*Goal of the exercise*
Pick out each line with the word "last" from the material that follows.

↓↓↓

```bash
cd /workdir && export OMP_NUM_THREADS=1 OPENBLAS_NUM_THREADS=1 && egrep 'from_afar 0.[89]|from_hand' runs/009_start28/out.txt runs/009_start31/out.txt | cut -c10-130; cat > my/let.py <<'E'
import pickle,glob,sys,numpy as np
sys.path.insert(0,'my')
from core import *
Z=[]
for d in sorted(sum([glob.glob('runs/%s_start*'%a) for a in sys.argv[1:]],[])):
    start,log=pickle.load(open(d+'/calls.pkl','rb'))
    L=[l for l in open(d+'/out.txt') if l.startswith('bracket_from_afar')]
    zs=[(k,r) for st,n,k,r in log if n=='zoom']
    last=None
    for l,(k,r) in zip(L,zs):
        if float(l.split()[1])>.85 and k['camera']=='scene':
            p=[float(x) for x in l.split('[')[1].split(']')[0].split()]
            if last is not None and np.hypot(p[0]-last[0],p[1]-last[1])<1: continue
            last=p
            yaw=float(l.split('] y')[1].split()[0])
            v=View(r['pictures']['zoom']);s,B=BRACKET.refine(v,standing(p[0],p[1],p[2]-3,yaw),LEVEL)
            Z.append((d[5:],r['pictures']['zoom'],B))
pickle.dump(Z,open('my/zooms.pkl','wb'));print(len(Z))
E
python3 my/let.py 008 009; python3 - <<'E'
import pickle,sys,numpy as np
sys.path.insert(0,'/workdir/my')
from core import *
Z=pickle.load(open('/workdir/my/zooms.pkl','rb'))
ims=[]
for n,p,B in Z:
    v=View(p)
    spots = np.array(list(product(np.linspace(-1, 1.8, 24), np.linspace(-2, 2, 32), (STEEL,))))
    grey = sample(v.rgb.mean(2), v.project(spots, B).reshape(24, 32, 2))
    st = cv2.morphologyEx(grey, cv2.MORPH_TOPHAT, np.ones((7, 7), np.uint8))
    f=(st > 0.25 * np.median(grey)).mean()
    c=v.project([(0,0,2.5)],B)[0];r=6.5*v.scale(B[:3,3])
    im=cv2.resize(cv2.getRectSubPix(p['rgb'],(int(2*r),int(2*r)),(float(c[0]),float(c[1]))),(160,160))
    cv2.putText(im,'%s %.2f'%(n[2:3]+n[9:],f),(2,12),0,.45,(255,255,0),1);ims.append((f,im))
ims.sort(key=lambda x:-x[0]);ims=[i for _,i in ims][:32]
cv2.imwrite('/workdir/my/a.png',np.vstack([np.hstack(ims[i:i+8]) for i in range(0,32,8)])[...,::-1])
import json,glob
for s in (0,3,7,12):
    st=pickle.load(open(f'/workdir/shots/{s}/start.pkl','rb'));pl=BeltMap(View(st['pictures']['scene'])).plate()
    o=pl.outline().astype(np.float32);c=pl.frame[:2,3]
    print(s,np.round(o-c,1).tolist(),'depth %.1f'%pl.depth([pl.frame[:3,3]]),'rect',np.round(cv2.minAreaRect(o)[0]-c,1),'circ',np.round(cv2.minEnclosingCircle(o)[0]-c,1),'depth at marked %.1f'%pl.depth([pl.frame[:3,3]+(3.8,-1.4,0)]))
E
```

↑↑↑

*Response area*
    last=None
            if last is not None and np.hypot(p[0]-last[0],p[1]-last[1])<1: continue
            last=p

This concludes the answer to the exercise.